I have never believed January applications are treated the same as early applications when some candidates are offered places by the end of October
You may believe this, but it doesn't mean it's true. Unless you're an academic with several years' experience? Oh no, you're just talking about 2 individual applications ...
Such opinion stated as fact is really not helpful to all the nervous applicants doing it for the first time, and their parents.
Believe it or not, academics are actually quite experienced, expert, and knowledgeable. We use this experience, expertise and knowledge to help us select/offer to UCAS applicants we think - from the available evidence of UCAS forms and interviews (if we do interviews or other face to face selection procedures) - will be a good fit for our degree programmes.
We do know what we're doing, funnily enough we're quite clever people It's in our interests to offer places to as many good candidates as we can.
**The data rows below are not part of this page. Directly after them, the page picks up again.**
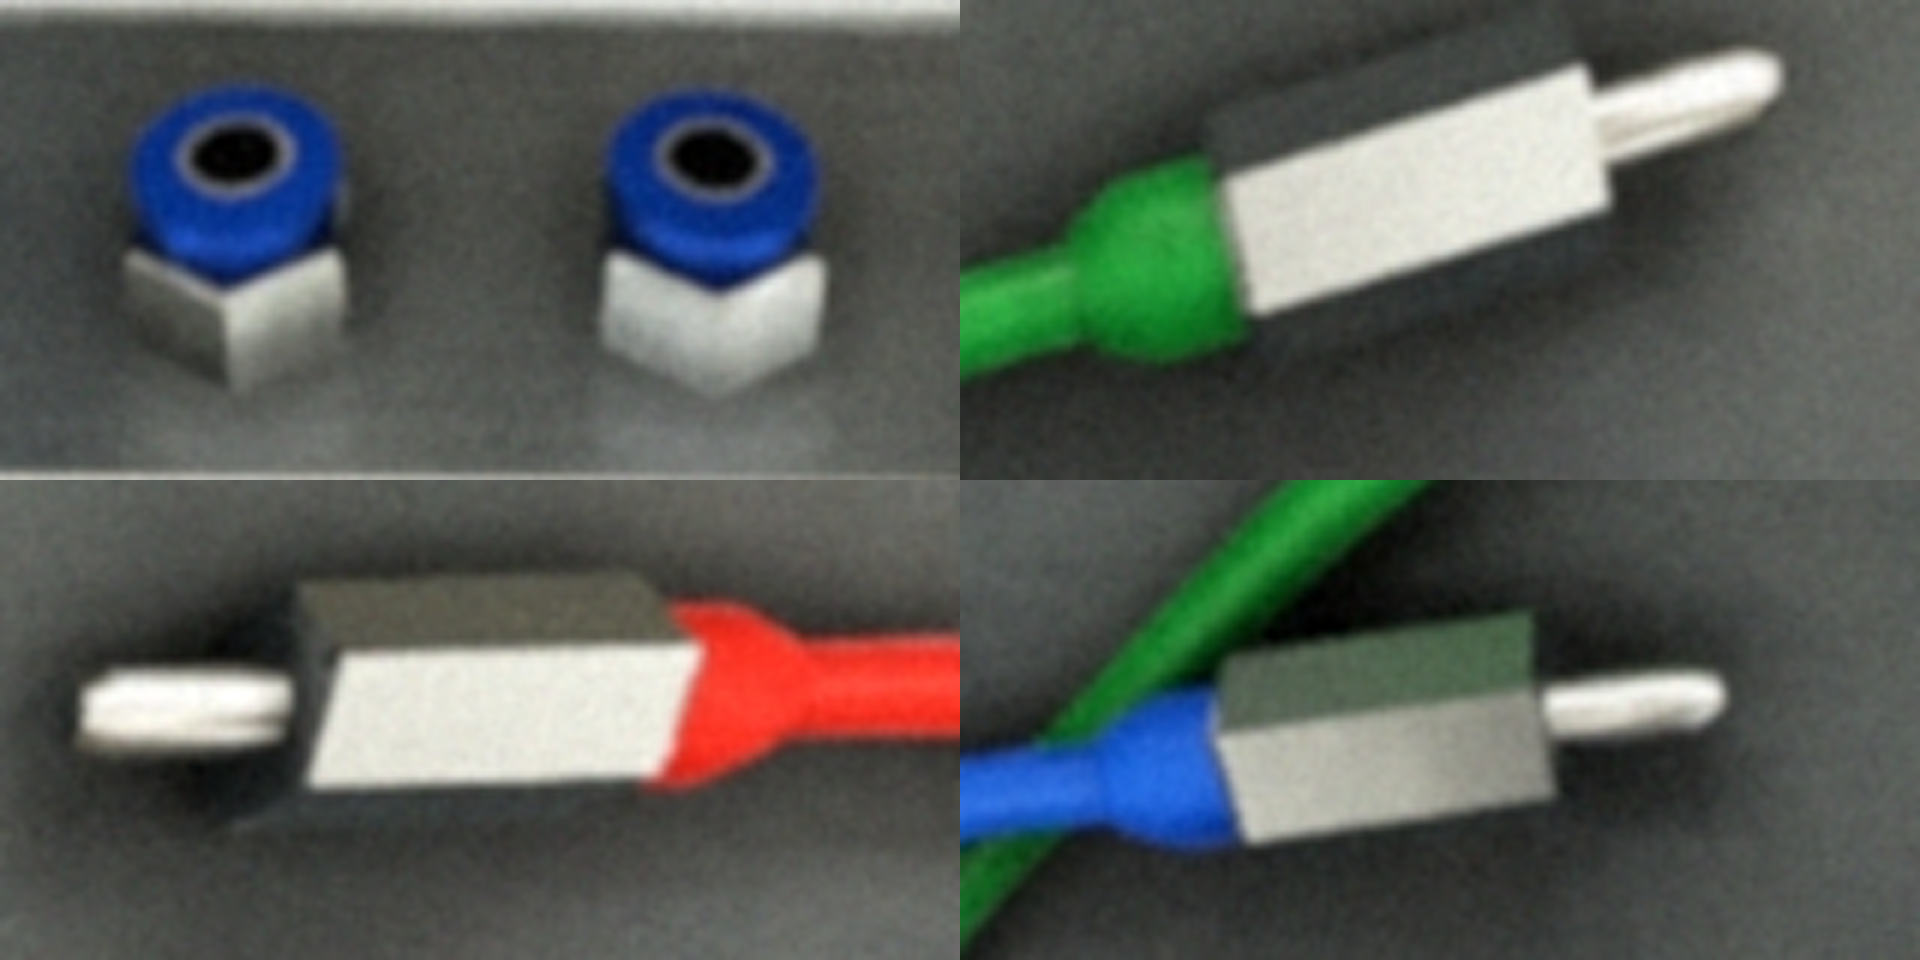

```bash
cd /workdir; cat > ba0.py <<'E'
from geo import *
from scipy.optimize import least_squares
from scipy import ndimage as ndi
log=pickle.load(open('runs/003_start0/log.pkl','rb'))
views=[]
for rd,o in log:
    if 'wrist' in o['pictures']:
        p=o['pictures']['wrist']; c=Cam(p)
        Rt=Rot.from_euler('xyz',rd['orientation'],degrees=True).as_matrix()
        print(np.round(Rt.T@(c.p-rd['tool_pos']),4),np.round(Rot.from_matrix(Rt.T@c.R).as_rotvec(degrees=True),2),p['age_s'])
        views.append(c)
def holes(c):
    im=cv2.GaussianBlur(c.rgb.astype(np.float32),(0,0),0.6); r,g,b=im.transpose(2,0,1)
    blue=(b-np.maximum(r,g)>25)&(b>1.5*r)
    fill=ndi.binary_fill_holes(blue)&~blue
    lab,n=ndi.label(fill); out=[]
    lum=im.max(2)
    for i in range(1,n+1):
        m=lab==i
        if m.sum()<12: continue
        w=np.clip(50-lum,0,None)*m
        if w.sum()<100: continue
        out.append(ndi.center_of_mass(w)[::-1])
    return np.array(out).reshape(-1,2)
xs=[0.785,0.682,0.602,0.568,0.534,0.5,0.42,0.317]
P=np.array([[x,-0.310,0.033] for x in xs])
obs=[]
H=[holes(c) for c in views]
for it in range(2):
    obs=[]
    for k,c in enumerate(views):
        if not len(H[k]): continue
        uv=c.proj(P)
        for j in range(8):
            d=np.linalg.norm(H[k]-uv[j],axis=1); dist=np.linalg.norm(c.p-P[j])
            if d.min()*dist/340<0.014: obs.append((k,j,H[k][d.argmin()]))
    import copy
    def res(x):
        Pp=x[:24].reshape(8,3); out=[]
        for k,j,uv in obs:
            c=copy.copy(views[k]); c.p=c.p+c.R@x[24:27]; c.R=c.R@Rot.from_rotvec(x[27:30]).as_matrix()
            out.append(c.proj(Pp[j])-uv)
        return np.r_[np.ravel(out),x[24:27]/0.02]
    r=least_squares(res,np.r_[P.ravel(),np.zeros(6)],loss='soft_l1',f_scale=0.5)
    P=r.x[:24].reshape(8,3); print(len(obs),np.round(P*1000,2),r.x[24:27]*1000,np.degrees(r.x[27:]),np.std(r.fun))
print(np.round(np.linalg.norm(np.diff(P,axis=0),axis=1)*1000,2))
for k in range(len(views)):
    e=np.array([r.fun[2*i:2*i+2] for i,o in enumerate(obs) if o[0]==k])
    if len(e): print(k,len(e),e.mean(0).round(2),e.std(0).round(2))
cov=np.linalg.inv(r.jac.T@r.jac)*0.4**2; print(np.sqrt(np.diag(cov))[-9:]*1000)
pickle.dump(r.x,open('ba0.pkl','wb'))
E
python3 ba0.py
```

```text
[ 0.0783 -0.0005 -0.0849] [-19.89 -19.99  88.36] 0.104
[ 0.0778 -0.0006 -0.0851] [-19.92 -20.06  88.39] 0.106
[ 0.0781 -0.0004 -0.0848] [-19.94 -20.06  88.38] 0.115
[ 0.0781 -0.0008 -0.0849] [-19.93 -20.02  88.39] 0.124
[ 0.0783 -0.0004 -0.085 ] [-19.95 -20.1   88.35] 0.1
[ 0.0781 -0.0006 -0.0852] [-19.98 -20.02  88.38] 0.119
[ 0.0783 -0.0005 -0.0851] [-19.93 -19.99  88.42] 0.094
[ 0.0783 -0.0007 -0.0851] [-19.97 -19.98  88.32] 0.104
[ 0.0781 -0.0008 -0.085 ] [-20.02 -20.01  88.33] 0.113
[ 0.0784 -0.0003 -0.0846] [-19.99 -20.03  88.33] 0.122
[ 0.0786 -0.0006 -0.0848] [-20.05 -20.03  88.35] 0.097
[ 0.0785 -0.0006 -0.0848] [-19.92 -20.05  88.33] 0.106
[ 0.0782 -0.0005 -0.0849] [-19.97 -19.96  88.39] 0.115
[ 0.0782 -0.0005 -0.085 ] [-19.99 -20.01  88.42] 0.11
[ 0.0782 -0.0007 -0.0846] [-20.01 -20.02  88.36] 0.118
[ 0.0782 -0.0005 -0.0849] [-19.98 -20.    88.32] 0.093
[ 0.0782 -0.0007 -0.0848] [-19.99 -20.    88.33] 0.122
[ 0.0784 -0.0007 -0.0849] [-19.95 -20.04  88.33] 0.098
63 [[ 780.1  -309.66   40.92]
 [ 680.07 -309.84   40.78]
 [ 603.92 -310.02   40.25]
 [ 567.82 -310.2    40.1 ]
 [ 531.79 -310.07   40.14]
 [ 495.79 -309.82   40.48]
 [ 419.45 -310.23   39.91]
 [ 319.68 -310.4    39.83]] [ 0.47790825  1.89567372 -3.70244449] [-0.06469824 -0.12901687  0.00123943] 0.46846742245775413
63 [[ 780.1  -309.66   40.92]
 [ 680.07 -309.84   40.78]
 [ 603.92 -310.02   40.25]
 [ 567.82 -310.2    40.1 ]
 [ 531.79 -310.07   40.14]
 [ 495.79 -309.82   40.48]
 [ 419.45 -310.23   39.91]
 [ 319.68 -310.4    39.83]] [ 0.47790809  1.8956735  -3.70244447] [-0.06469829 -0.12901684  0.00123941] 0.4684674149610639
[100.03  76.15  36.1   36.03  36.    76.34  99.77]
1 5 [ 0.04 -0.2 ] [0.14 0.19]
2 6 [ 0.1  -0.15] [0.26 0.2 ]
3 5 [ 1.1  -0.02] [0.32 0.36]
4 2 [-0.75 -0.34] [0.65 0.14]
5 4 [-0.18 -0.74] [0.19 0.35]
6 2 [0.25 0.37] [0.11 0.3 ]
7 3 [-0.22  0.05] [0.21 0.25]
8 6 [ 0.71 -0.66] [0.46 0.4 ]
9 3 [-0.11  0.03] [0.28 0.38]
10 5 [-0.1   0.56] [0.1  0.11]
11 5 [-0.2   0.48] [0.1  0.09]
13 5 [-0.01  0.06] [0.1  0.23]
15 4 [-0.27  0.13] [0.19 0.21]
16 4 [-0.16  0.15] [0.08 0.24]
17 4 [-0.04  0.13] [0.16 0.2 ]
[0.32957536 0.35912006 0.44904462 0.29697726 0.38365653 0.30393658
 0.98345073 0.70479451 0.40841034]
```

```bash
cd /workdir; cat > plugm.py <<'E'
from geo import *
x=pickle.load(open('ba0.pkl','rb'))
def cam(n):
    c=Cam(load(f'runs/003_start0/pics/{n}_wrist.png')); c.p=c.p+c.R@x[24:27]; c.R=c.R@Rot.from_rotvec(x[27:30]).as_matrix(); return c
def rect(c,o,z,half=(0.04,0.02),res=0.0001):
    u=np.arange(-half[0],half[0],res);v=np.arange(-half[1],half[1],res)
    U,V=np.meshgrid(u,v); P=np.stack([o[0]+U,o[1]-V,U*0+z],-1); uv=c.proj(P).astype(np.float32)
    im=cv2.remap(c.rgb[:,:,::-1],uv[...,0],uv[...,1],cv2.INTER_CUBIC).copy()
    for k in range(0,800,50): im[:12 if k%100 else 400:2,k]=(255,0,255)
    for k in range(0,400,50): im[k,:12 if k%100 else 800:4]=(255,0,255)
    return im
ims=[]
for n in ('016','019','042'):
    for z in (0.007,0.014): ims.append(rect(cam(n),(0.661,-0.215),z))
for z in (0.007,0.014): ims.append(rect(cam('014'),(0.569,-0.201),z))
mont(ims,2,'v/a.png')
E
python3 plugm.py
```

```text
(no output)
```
We have to teach the students for 3-4 years, after all.
And more importantly, we want them to thrive, succeed, be interested and interesting and be enthused about what we are offering them. We want them to learn, and to grow. We want some of them to do so well that they stay on, to develop and extend knowledge by doing PhDs.
We want our graduates to go out & change the world. Seriously -- that's what I want all my students to do. So why would I limit the field I'm looking at?
The October/January impression is often because Oxbridge applications have to be in in October, which is a lot earlier than the UCAS cut off date in January. And Oxbridge applicants will generally have outstanding UCAS forms which will get them offers elsewhere.
And conversely, IME (20 years in the business, plus stints at several universities as Admissions Tutor), the less talented (in relative terms, of course!) tend to apply later. I don't know why. And I can assure anyone reading, that in the departments I've worked in, anyhow, applicants in January are just as likely to be offered a place as those in October, if they match our requirements and seem like a good fit for our programme. And because we actually teach our programme, we are pretty good judges of that fit.